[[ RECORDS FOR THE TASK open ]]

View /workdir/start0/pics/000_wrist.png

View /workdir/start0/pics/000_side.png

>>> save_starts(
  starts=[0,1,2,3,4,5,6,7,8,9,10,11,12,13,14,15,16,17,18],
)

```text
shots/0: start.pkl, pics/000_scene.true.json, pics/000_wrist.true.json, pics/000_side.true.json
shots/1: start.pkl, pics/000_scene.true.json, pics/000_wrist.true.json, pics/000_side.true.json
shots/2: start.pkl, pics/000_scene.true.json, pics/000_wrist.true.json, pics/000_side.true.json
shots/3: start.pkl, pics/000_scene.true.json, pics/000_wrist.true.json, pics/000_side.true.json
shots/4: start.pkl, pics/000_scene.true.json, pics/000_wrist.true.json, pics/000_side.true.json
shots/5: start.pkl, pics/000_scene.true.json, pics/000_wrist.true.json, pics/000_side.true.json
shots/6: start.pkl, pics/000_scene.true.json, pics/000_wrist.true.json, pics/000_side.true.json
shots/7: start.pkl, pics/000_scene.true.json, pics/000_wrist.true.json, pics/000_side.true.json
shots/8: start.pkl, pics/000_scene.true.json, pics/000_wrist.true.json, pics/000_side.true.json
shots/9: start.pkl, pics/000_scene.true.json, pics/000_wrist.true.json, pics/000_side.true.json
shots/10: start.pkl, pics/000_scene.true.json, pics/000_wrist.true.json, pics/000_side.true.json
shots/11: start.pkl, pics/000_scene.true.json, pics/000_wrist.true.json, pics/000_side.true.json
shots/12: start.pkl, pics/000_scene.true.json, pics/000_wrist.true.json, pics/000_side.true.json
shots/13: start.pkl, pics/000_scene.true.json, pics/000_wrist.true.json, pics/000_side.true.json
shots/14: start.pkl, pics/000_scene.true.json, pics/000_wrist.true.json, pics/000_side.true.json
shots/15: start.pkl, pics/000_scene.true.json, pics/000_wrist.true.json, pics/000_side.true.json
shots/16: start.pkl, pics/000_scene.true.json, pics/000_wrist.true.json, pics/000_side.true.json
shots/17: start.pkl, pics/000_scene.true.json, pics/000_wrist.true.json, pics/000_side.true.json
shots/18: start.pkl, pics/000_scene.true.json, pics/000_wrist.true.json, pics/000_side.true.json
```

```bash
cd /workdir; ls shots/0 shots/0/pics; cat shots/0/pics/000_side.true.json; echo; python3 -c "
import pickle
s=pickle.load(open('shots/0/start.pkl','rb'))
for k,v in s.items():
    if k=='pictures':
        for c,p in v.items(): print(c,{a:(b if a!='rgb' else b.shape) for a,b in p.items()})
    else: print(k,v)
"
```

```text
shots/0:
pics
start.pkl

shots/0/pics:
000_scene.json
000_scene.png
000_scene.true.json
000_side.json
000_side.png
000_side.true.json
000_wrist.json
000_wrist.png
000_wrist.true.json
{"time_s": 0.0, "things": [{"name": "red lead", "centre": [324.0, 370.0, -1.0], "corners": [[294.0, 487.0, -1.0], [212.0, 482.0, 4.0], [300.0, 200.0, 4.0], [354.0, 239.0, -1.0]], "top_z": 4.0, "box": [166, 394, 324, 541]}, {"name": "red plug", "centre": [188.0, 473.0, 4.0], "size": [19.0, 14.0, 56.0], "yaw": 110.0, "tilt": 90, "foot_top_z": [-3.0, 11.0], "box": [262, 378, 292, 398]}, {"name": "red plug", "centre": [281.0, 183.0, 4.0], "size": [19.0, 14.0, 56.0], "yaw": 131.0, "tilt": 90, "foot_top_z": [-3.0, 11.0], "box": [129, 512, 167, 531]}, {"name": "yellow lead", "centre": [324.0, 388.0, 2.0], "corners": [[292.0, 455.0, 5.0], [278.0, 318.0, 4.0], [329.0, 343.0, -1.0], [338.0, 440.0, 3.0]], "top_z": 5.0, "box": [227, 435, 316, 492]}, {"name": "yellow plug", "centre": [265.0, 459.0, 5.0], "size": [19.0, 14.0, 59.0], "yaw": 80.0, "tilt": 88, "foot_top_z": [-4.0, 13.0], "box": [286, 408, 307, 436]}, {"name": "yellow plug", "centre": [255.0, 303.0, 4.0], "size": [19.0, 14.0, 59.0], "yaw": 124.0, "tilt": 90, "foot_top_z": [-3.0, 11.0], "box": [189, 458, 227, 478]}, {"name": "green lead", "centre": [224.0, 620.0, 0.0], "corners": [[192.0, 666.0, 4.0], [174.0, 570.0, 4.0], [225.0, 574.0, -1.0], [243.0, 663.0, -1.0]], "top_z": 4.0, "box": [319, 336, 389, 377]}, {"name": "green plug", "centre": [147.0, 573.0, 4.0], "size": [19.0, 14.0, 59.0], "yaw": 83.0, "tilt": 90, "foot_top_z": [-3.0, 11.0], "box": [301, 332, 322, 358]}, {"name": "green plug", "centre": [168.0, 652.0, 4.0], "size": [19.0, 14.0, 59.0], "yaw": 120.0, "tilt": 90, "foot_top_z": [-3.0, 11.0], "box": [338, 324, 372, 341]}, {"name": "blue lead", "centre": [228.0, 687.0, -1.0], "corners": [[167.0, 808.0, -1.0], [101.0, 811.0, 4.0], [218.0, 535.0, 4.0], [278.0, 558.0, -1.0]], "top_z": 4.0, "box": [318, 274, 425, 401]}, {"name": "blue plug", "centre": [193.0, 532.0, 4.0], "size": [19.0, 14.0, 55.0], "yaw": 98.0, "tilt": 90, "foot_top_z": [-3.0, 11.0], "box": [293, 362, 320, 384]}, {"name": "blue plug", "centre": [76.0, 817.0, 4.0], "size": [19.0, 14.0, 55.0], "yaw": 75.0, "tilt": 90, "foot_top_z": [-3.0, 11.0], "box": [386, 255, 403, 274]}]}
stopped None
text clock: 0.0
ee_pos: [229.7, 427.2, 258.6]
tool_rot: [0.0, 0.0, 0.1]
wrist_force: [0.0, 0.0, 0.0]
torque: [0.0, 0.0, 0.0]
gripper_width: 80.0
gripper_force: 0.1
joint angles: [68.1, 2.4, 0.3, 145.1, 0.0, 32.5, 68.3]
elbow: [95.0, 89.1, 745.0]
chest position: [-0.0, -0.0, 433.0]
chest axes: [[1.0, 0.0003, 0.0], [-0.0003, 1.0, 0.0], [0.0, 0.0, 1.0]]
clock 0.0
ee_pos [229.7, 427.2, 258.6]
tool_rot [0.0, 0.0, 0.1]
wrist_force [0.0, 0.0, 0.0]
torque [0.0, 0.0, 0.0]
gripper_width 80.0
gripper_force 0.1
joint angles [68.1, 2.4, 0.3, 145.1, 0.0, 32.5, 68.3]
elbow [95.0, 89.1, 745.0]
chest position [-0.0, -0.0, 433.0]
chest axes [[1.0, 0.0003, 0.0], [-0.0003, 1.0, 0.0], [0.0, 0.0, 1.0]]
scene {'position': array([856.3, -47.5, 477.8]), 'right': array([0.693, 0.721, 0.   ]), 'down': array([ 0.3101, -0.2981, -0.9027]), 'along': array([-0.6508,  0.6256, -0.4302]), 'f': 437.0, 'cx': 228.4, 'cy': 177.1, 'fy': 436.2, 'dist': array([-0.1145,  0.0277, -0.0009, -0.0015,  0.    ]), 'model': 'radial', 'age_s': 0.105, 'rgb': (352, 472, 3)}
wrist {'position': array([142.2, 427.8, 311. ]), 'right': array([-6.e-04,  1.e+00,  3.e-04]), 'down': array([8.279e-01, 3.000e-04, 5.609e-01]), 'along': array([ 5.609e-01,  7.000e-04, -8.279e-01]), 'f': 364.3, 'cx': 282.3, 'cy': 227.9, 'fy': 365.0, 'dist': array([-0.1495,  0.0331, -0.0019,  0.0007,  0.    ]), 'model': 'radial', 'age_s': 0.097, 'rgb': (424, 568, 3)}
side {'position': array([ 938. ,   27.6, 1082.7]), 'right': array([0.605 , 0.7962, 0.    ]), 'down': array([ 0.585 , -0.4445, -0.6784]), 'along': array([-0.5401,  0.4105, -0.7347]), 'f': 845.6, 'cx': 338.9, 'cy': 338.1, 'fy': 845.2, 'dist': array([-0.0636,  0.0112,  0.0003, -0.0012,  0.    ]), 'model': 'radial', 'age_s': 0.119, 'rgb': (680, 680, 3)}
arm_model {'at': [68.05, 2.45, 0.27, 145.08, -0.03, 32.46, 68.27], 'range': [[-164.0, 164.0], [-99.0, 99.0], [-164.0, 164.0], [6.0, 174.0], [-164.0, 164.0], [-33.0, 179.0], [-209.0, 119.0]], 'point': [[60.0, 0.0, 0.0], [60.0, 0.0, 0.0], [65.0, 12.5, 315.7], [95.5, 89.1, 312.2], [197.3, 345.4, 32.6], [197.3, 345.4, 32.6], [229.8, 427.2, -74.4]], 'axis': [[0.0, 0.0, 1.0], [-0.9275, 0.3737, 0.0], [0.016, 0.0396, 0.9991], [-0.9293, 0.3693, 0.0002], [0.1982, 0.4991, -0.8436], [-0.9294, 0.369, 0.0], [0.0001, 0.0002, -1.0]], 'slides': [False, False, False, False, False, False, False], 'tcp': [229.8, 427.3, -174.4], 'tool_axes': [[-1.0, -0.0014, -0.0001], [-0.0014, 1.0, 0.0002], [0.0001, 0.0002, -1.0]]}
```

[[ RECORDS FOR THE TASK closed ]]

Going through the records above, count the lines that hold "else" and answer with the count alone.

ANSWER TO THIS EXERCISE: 2